16 de Novembro de 1994

A MÁSCARA DA NUDEZ

“Sou uma vítima da minha própria curiosidade. Sigo exactamente para onde o meu interesse me conduz. Não tenho qualquer pretensão de ter uma experiência continuada em áreas diferentes, mas não consigo evitar a diversidade. Faço aquilo de que gosto, aquilo que me dá prazer.” Eis, nas suas próprias palavras, uma boa explicação para o percurso artístico, aparentemente incongruente, de David Byrne, que, após uma primeira presença no nosso país em 1992, acompanhado pela Pro Arte Orchestra, regressa aos palcos portugueses. Não é fácil, na verdade, encontrar o fio condutor numa obra que desde 1977, com a estreia discográfica dos Talking Heads, não tem parado de procurar novos caminhos. Se, cingindo-nos unicamente à banda, é possível descortinar no seu seio múltiplas direcções e tendências, é contudo na discografia a solo de Byrne que esta diversidade se manifesta de forma inequívoca. David Byrne salta de estilo e experimenta novas fórmulas de disco para disco. Entre o primeiro “Catherine Wheel” (peças para dança, com coreografia de Twila Tharp) e o último e, na aparência autobiográfico, “David Byrne”, estão “Music for the Knee Plays” (leitura vertiginosa do “gospel” composta para teatro), “The Forest” (classizante, pós-industrial, pós-moderna, esotérica e tribalista música para um “libretto” de Robert Wilson) e “The Last Emperor” (banda sonora, composta a meias com Ryuichi Sakamoto, para o filme de Bertolucci com o mesmo nome) a desafiar qualquer lógica de continuidade.

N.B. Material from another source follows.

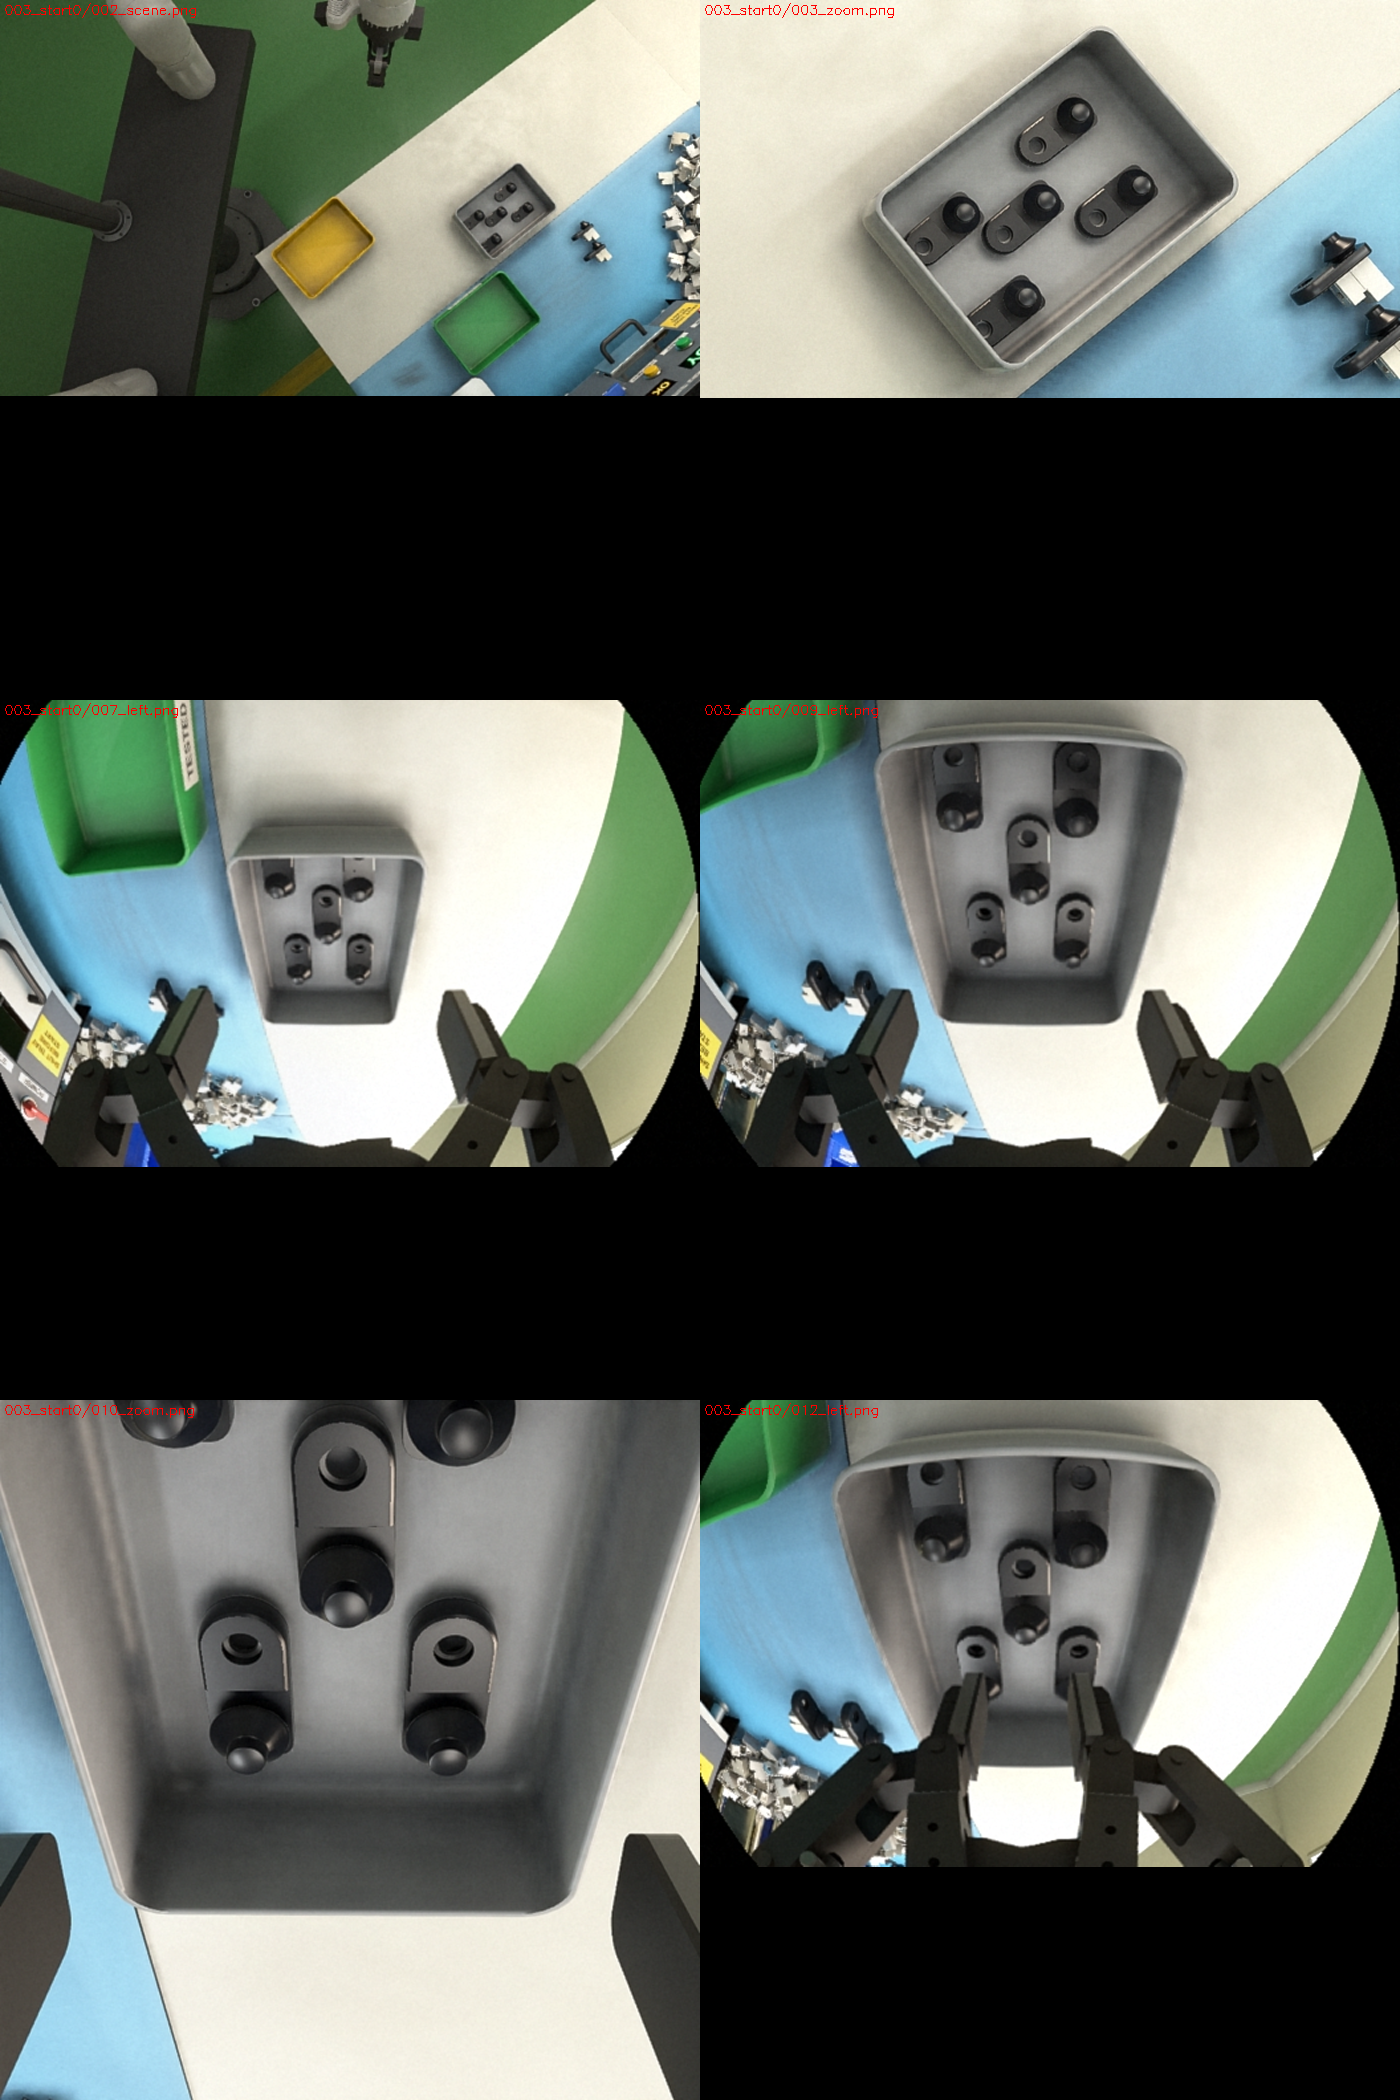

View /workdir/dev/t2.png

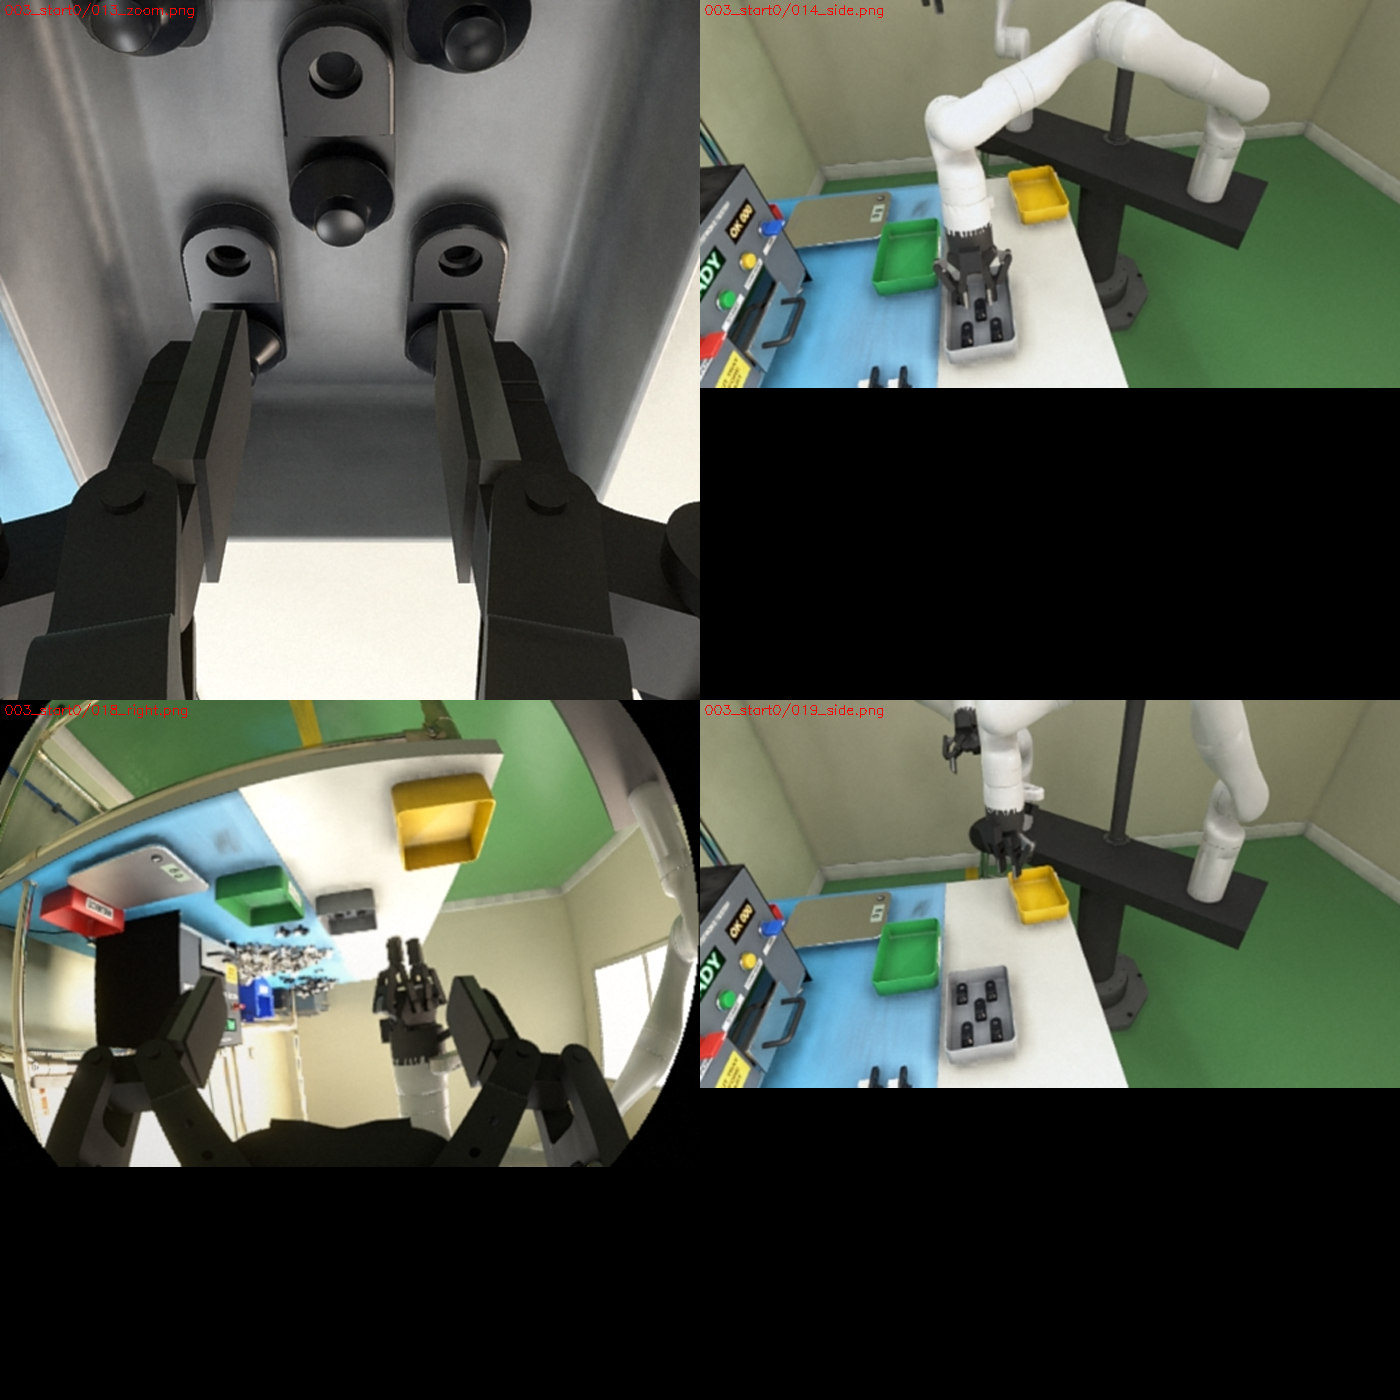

Com Brian Eno, Byrne construiu ainda “My Life in the Bush of Ghosts”, uma das obras seminais da década de 80.
Com uma atitude idêntica à de um homem do Renascimento, David Byrne reparte as suas actividades entre a composição, a produção (A.R. Kane, B-52’s, Fun Boy Three) e o cinema, como actor e realizador de “videoclips” ou da longa-metragem “True Stories”, tendo ainda tempo para se dedicar à sua própria editora Luaka Bop, vocacionada para a divulgação de música étnica e várias partes do globo.
No ano passado, Byrne fez nova inflexão de rumo, actuando em dueto com nomes como Natalie Merchant, dos 100000 Maniacs, Rosanne Cash (filha de Johnny Cash, patriarca da “country music”), e Lucinda Williams (expoente do “country rock”), num regresso a um formato acústico que culminaria na gravação do novo álbum “David Byrne”.
Nesta sua segunda visita a Portugal, Byrne virá acompanhado por Todd Turkisher, na bateria, Paul Socolow, no baixo, e Mauro Refosco, nas percussões, os dois primeiros responsáveis em grande parte, segundo o compositor, pelos arranjos e sonoridades do álbum. Que máscara envergará David Byrne desta vez? A mesma do disco, da sua própria nudez?

DAVID BYRNE
19 Nov. Coliseu do Porto.
20 Nov. Coliseu dos Recreios, Lisboa.

13/05/2008

David Byrne - David Byrne...

Pop Rock

18 de Maio de 1994
ÁLBUNS POPROCK

NU NO FIM DA ESTRADA

DAVID BYRNE
David Byrne...
Luaka Bop, distri. Warner Music

Apenas um nome a encabeçar um conjunto de canções que nas palavras do próprio Byrne são as suas mais intimistas de sempre. Mesmo levando em conta que com ele nunca se sabe onde termina a sinceridade e começa a simulação. Tenha-se em consideração as reticências!... No início de “David Byrne…” – primeiro álbum de título homónimo na carreira de Byrne, com o carimbo na produção de Arto Lindsay e Susan Rogers (Prince, Michael Jackson…) –, um cowboy desce das nuvens. Entre brumas, num quase sussurro. O ritmo instala-se logo de seguida, abrupto, à boa maneira dos Talking Heads, com Byrne a cantar, a gritar, a declamar e a auto-estimular-se, em “Angels”. Recuo aos anos 50 em “Crash” que poderia ser um bom complemento para o álbum de estreia dos Roxy Music. O vibrafone de Mauro Refosco, um dos elementos da nova banda de Byrne, juntamente com Todd Turkisher na bateria e Paul Socolow no baixo, introduz e dá o mote ao longo de todo o tema seguinte, “A self-made man”, possuidor de um balanço que prende de imediato a cabeça e o espírito. O sinal de alarme soa no tema seguinte, “Back in the box”, na guitarra do ex-cabeça falante cujas canções falam, segundo o seu autor, de “sexo, nudez, amor, violência, inocência, morte, fuga, da América e do mundo – depois da vida, depois do medo”, sobre o ritmo sincopado que desde sempre caracterizou os Talking Heads. “Sad song” vem a seguir e confirma o regresso à pureza das linhas melódicas de “Talking Heads’ 77”. Neste caso já infiltrada pela influência da batida sul-americana que Byrne aprendeu a dominar a partir da voragem carnavalesca de “Rei Momo”. O Brasil e a bossa-nova emergem na introdução de “My love is you”, outro tema em que a simplicidade predomina, derivando para os lugares para onde a vocalização imprevisível de Byrne o leva.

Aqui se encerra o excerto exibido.